Dunes Creek is a northwards-flowing 4.3 mi stream which drains the Great Marsh of Indiana Dunes State Park and Indiana Dunes National Park in Porter County, Indiana, United States. Dunes Creek passes through the coastal sand dunes to empty into Lake Michigan.

==History==
Petit Fort was established at the mouth of Dunes Creek, then known as Fort Creek, from 1750 to 1790. In 1837 the town of City West, Indiana, was established at the mouth of Fort Creek, ten miles west of Michigan City. The creek was dammed and a sawmill operated there making lumber from the plentiful "large pine trees which grew upon the bluffs". The town was abandoned shortly thereafter due to the financial panic of 1837.

==Watershed and course==
Dunes Creek sources west of Interstate 49 and south of U.S. Highway 20 and flows northward receiving first the Great Marsh tributary from the east then the West Branch tributary which drains Cowles Bog. The 7407 acre (2997-hectare) Dunes Creek watershed extends from the steel plant in Portage in the west to Beverly Shores in the east. Originally, Dunes Creek included much of Michigan City. Dunes Creek is one of three perennial streams which flow from the Great Marsh system into Lake Michigan. The other two streams are man-made ditches to the east of the Dunes Creek watershed which were cut through the dunes to provide for farming, industrial use, and housing. These ditches divided the eastern Dunes Creek watershed and created the new subwatersheds of Kintzele Ditch and Derby Creek. Beginning in 1998, the national lakeshore began restoration of the Great Marsh by closing Derby Ditch and restoring 500 acres.

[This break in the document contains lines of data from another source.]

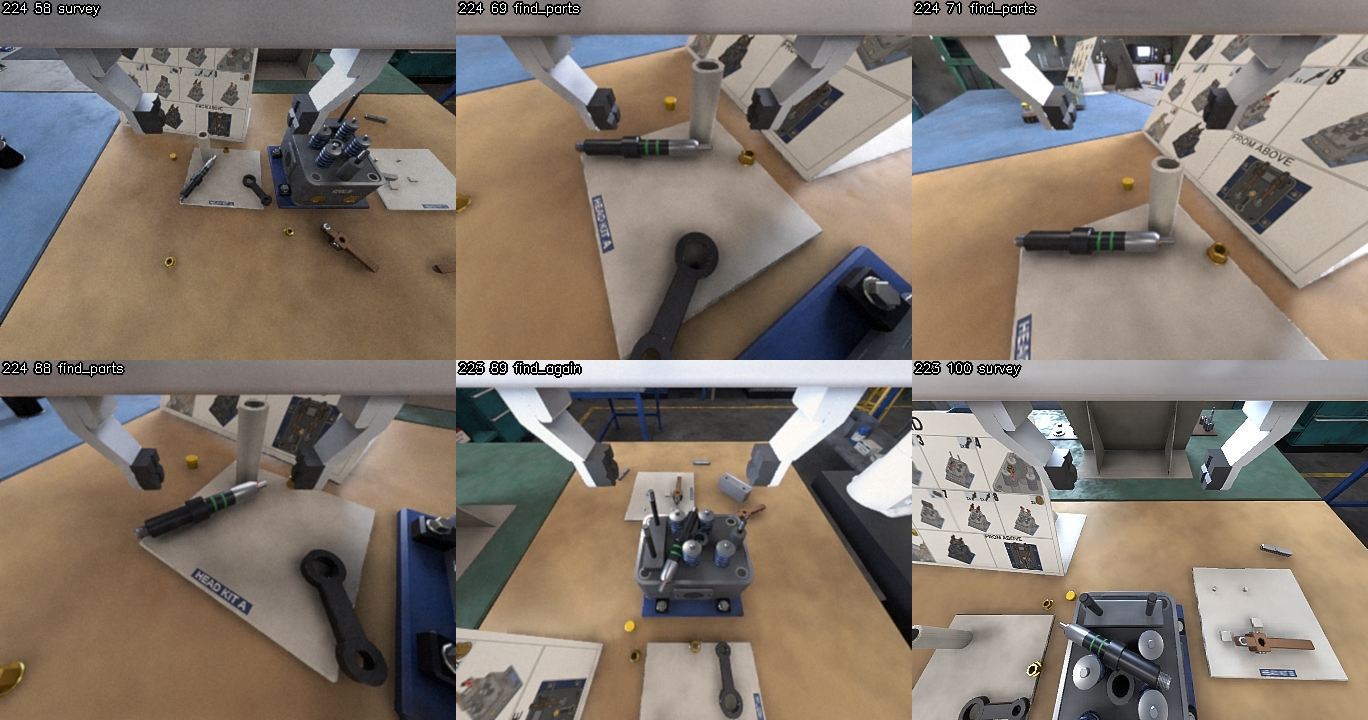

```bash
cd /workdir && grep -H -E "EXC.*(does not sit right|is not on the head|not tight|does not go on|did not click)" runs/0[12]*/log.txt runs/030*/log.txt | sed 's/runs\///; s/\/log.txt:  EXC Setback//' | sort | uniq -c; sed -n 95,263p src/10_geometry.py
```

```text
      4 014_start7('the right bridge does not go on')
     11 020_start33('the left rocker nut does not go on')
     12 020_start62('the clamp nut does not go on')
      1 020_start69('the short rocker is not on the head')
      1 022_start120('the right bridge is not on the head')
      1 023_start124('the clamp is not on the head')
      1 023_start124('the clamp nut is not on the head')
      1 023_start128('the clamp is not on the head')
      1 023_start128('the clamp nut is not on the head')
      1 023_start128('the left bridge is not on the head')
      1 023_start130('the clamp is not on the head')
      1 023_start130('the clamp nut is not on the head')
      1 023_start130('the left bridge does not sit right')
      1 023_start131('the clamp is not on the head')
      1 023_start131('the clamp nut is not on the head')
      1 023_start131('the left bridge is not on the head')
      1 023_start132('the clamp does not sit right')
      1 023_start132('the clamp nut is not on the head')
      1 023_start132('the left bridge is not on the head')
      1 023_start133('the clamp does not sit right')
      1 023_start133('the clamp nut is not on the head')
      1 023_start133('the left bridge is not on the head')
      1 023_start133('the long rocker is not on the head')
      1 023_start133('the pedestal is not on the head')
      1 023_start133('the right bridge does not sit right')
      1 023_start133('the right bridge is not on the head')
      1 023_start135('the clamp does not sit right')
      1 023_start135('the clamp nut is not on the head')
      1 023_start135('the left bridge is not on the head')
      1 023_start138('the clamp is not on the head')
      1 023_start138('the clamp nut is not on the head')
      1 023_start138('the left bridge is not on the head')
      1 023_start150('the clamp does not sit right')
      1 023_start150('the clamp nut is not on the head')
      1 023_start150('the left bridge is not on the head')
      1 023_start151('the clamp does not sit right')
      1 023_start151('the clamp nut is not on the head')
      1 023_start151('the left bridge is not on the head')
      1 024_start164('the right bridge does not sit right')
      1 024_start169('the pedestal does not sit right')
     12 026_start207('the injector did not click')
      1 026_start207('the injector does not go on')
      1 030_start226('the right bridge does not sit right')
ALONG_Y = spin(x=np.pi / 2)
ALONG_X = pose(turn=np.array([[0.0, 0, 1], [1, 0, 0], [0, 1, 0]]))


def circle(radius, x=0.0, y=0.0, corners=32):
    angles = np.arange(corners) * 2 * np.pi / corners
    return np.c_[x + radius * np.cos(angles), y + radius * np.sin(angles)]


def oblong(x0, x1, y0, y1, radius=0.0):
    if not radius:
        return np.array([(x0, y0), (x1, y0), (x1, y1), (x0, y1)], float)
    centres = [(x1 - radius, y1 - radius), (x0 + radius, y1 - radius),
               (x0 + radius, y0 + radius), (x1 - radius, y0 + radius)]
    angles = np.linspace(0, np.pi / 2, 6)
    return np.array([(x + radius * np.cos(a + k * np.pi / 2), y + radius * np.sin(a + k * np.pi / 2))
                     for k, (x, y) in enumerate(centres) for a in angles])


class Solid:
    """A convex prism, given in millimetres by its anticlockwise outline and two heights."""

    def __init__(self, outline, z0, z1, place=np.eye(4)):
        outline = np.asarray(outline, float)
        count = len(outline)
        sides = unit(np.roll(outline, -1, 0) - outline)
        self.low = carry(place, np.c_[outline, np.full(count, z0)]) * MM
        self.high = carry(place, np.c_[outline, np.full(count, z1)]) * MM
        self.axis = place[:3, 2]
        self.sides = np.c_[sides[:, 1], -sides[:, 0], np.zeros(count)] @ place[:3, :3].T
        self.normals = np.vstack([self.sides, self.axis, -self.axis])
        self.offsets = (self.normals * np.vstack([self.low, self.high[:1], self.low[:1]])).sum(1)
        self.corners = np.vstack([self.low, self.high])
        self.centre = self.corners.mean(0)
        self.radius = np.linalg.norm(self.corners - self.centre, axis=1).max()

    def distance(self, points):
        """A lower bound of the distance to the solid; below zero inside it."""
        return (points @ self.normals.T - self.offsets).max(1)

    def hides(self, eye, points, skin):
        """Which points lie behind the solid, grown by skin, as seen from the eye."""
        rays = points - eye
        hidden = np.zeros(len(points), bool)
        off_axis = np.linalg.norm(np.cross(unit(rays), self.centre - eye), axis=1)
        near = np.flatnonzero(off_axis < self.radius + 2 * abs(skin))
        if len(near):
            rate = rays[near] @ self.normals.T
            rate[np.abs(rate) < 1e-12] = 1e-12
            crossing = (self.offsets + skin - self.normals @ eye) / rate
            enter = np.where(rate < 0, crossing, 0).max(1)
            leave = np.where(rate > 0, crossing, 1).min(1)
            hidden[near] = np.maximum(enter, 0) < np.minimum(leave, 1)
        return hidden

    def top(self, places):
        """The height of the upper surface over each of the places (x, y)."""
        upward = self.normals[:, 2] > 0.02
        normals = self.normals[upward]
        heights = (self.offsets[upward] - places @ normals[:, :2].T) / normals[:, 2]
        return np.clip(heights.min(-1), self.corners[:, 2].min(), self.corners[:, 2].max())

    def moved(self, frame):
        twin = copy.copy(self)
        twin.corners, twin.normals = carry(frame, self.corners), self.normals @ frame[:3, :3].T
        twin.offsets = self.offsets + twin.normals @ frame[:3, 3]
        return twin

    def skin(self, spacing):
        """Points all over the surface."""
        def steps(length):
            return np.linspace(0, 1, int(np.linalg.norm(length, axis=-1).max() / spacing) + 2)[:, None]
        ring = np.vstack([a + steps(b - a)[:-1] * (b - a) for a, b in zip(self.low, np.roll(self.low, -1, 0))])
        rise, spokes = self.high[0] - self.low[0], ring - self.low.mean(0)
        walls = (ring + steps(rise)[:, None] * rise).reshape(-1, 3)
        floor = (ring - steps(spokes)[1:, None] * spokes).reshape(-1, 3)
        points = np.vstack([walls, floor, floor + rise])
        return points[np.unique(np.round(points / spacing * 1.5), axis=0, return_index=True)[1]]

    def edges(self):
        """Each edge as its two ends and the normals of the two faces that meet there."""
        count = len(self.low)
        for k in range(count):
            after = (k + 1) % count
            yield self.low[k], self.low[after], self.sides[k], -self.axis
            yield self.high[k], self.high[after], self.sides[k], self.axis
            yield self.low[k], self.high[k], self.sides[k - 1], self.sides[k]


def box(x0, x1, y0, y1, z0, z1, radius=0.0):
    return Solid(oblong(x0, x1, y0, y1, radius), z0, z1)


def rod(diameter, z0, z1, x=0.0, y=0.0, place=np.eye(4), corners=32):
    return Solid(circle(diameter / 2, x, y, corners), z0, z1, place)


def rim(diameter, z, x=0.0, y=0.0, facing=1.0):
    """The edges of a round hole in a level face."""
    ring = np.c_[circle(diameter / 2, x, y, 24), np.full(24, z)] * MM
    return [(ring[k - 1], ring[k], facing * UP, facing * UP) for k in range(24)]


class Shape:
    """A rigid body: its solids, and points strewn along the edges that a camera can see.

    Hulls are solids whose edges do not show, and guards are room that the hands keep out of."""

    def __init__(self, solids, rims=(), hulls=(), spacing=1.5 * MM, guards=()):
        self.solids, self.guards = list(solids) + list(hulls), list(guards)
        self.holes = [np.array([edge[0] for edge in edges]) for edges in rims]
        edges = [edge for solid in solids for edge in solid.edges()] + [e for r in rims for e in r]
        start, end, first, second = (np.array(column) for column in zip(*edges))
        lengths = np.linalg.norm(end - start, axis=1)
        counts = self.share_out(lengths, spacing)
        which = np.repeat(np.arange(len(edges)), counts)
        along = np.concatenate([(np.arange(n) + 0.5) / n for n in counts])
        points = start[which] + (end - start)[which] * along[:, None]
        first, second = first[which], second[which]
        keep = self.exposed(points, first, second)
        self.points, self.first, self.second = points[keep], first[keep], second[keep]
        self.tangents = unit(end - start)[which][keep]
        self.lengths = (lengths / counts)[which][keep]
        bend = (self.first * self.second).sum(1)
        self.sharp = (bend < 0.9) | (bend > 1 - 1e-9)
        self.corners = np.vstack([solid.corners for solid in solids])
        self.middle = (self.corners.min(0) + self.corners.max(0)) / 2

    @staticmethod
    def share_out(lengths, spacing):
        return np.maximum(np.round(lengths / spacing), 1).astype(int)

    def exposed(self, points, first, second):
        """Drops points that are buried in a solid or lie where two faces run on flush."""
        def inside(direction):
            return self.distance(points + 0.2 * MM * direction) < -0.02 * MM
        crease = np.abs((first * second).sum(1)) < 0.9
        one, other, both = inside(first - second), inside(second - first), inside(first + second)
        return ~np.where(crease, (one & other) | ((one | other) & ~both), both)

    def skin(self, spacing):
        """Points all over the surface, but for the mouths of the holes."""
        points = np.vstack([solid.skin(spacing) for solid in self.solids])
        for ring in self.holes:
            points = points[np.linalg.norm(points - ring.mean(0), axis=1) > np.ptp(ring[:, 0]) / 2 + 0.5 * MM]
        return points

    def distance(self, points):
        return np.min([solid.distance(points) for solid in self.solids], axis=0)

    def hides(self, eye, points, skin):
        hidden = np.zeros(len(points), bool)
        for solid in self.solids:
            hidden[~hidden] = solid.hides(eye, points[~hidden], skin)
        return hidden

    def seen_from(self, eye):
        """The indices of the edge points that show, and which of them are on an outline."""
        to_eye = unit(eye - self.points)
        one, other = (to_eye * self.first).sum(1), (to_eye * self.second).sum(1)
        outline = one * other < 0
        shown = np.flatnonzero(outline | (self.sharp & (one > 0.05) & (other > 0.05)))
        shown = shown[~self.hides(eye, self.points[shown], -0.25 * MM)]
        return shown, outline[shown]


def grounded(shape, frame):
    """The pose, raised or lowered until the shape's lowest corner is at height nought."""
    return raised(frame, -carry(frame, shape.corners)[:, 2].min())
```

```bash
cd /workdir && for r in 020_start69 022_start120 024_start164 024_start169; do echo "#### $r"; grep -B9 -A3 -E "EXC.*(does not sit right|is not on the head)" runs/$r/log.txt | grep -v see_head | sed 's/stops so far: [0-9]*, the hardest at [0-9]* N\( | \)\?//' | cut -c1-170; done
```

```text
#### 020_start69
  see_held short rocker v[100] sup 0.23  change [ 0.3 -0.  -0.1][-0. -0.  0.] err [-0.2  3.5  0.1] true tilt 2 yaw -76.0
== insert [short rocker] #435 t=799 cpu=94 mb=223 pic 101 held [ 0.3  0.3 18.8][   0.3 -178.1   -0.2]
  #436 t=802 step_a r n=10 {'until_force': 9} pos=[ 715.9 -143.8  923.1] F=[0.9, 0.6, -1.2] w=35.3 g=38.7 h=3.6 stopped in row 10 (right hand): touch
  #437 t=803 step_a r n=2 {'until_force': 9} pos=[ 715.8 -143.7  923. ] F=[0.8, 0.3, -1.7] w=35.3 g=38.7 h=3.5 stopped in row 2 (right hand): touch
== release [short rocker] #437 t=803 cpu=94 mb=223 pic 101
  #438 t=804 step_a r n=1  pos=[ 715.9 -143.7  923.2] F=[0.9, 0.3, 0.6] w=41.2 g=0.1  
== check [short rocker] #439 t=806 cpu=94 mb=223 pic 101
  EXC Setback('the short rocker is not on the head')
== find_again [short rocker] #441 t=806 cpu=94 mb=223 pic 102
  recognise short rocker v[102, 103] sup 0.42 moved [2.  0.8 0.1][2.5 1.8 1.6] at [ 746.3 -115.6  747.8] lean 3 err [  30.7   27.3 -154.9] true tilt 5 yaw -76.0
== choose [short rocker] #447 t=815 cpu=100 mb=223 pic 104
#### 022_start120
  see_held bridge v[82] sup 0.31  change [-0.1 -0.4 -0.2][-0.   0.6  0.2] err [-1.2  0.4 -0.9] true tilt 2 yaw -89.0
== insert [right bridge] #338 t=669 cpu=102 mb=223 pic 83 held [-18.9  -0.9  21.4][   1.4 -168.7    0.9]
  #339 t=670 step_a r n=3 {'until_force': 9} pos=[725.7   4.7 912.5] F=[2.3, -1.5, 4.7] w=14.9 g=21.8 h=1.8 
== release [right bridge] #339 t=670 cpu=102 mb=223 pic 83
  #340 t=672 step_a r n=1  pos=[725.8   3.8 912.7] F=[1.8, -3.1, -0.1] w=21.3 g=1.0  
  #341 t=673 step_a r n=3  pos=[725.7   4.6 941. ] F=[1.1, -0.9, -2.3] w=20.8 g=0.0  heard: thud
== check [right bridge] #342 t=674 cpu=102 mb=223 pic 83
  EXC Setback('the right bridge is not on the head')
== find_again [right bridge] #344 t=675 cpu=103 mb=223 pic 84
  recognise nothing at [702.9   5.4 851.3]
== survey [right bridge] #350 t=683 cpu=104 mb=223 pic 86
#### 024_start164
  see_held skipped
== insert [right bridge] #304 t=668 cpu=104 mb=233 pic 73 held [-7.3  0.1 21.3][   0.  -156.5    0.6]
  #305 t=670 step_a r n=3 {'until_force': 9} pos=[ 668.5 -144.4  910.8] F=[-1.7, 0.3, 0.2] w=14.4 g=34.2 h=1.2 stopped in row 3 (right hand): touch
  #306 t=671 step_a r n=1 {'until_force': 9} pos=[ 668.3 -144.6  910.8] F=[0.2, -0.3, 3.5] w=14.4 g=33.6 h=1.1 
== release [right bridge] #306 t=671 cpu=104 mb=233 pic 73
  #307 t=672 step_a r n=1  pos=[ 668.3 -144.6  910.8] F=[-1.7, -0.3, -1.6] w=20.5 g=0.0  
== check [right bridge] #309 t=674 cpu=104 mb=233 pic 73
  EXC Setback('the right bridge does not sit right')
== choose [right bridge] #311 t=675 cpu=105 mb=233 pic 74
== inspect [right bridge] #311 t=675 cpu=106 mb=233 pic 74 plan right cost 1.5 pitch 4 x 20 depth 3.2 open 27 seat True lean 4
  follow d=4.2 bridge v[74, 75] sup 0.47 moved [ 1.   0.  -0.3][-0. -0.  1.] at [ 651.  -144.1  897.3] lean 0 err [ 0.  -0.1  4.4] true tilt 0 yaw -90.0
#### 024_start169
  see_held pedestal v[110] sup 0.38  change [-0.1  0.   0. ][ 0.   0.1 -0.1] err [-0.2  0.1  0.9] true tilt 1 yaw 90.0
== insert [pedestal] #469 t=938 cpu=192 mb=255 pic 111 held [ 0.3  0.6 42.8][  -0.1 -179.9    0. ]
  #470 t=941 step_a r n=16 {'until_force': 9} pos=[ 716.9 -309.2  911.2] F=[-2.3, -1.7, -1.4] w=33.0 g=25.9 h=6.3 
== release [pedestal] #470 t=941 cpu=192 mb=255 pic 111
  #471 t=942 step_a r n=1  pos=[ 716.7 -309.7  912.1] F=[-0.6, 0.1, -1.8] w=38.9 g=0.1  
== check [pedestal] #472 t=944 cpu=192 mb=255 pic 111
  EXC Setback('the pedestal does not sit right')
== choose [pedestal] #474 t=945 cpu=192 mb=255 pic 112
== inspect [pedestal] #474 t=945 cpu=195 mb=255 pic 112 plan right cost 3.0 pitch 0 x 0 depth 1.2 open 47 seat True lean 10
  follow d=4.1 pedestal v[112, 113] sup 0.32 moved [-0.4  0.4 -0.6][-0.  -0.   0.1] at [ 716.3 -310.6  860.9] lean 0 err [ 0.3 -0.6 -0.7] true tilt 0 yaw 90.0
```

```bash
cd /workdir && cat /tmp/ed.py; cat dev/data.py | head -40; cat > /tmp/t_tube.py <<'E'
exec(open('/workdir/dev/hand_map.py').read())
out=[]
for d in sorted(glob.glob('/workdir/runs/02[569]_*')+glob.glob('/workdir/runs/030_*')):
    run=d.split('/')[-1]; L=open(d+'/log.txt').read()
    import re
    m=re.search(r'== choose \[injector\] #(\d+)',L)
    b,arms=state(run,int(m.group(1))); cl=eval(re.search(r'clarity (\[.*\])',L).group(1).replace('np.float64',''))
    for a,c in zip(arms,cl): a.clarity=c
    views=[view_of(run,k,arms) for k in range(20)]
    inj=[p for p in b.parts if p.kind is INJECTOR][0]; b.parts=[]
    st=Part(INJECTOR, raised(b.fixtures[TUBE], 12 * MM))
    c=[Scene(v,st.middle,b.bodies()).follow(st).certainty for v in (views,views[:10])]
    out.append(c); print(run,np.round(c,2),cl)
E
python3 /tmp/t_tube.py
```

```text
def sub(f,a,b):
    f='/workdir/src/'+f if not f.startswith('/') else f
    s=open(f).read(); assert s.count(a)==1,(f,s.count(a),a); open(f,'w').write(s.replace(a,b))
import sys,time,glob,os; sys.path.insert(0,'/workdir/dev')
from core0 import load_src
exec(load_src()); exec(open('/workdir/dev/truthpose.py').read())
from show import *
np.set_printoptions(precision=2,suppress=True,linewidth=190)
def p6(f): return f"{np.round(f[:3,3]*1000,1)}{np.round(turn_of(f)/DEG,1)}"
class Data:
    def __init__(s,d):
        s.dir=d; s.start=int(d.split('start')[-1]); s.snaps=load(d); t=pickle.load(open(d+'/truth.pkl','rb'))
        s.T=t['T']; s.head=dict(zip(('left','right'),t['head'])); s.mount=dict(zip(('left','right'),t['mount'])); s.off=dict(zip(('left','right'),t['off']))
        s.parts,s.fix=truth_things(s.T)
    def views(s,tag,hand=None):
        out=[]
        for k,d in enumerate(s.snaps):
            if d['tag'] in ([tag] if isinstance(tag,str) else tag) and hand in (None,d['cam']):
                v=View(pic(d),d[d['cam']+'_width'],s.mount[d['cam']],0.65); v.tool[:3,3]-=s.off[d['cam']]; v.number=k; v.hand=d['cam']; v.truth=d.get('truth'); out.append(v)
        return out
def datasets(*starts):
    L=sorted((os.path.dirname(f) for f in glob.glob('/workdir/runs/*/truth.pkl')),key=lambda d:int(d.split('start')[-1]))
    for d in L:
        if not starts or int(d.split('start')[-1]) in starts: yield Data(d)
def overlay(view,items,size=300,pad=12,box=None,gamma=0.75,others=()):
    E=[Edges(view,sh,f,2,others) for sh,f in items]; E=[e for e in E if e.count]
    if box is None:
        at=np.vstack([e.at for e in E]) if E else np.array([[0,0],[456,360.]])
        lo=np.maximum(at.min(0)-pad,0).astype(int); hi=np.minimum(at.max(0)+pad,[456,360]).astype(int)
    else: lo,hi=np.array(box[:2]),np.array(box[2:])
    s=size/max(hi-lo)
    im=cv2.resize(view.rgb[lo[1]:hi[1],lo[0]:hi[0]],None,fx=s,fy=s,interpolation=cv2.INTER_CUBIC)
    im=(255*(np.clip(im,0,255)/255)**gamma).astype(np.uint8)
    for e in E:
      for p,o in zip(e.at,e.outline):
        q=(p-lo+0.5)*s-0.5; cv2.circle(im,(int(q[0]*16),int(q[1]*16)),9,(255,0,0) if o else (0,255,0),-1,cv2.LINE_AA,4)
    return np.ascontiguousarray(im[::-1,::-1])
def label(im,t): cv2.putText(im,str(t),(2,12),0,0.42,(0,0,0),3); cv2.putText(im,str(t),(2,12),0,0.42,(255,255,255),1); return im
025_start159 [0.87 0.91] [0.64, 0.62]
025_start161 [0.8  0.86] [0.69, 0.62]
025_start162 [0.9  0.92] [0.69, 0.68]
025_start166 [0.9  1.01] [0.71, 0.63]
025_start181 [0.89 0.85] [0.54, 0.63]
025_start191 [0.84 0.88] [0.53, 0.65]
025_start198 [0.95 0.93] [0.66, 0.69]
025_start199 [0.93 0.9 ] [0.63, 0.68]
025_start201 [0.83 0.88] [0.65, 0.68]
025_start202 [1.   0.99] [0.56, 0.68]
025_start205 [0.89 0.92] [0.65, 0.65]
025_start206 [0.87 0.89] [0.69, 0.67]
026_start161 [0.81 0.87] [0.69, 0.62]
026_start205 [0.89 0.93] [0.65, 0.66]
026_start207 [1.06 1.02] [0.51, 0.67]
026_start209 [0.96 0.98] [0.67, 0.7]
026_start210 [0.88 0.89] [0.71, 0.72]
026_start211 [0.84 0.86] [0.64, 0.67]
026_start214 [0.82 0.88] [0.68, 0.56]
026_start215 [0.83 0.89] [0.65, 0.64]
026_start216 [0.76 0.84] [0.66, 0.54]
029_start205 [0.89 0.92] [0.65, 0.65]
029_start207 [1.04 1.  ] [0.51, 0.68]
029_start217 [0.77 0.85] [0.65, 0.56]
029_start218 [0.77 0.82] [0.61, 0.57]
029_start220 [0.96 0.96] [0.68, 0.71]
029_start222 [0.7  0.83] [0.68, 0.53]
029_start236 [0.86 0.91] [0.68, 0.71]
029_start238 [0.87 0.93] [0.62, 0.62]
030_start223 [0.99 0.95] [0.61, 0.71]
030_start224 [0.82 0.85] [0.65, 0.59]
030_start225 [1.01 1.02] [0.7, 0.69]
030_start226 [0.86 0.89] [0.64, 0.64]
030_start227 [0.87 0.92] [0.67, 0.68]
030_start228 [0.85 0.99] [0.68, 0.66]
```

In 2012, the terminus of Dunes Creek was daylighted and restored after being buried under a parking lot for 80 years.

Dunes Creek's West Branch flows east-northeast from Cowles Bog for 2.2 mi to join the Dunes Creek mainstem. Its source used to be even further west but is now diverted to the East Arm Little Calumet River.

==Bacterial contamination==
Dunes Creek suffers from E. coli contamination likely related to ditching and draining of wetlands rather than anthropogenic point sources. Discharge from Dunes Creek into Lake Michigan causes chronic beach closures. Sampling of its sister creek, Derby Ditch, which also drains the Great Marsh; and Painterville Creek, in Warren Dunes State Park, Michigan show similar broad distributions of E. coli.